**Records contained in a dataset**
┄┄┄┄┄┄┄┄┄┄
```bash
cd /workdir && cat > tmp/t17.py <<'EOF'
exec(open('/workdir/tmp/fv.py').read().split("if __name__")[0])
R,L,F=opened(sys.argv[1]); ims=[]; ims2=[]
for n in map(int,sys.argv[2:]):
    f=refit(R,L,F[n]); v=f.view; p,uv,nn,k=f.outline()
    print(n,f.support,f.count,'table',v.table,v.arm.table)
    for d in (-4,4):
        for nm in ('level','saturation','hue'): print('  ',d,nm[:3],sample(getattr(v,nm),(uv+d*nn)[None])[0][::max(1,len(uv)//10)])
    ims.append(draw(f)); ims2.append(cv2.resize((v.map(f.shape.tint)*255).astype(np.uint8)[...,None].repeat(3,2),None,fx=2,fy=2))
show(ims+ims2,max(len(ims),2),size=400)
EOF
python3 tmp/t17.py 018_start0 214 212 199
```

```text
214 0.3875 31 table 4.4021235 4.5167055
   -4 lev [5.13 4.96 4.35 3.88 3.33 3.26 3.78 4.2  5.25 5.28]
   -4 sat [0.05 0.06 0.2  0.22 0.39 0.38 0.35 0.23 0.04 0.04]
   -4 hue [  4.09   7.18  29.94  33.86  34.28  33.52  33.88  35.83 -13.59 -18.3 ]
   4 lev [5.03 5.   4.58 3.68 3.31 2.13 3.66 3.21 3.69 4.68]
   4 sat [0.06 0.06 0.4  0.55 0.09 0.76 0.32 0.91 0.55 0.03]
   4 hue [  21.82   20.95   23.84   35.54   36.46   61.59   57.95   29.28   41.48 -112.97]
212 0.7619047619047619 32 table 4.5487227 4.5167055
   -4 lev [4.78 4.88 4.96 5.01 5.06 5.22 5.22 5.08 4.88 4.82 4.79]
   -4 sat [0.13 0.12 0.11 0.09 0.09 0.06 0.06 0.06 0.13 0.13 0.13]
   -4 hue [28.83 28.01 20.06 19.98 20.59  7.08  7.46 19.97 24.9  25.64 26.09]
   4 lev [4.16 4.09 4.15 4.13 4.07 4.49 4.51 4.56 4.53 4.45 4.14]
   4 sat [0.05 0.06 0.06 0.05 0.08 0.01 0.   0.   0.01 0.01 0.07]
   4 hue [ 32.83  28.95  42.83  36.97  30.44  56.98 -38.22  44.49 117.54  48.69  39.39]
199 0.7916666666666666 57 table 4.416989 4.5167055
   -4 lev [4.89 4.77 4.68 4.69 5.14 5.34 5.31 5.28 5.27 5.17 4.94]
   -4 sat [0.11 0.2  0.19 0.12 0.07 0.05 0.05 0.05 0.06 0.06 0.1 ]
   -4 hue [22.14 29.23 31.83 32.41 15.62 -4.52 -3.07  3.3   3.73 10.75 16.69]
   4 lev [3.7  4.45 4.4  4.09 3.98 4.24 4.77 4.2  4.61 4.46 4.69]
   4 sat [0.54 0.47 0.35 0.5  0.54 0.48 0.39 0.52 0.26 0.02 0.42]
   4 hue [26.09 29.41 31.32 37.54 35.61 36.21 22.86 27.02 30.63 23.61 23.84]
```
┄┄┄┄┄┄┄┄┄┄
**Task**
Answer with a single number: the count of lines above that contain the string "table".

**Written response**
4